The East Africa Rift defines the western border of Uganda with the Democratic Republic of the Congo. The rift is occupied by Lake Albert, Lake Edward and Lake George, along with the horst block of the Ruwenzori Mountains. Modern sediment depths in the Rift Valley are believed by 1.8 to 4 kilometers. Although volcanoes are no longer active in Uganda, the country has some remnant hot springs.

==Hydrogeology==
Unconsolidated and unconfined fluvial aquifers, with an average water table depth of 20 meters are common along rivers in Uganda. However, most of the country is underlain by igneous and metamorphic crystalline basement rock from the Precambrian. Water in these semi-confined units occurs five to 20 meters below ground, either in weathered saprolite or fractures in the rock.
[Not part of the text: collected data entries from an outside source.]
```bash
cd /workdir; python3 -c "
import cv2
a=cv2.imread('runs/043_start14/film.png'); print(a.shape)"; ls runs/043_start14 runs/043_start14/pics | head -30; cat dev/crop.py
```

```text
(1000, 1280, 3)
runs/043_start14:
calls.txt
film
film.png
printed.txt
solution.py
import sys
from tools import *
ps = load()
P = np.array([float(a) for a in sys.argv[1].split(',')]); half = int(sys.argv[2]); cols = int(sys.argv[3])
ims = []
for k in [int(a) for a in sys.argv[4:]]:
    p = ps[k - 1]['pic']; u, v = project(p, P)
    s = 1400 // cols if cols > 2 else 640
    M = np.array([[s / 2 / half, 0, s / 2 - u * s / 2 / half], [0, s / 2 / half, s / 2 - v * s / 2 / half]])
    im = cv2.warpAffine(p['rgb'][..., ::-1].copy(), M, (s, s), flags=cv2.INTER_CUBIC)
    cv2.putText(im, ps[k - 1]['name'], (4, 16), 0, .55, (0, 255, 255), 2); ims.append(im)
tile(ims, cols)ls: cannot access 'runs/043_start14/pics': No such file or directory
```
==Natural resource geology==
Because of long-running, intense weathering, Uganda has deposits of gold, niobium, tantalum, tin, rare earth elements and apatite. Alluvial gold, tin and tungsten are mined in the Karagwe-Ankolean system. Gold has been mined from quartz vein and alluvial deposits near Busia, hosted in an Archean greenstone belt, and occurs in Paleoproterozoic and Mesoproterozoic metasediments at Buhweju and Kigezi. Exploration in the Buhweju-Mashonga area, indicates that artisanal gold mining is taking place in laterite gravels, overlying kaolin bedrock. The Cretaceous carbonatite ring complexes have provided vermiculite, titanium, vanadium, uranium, thorium and phosphate.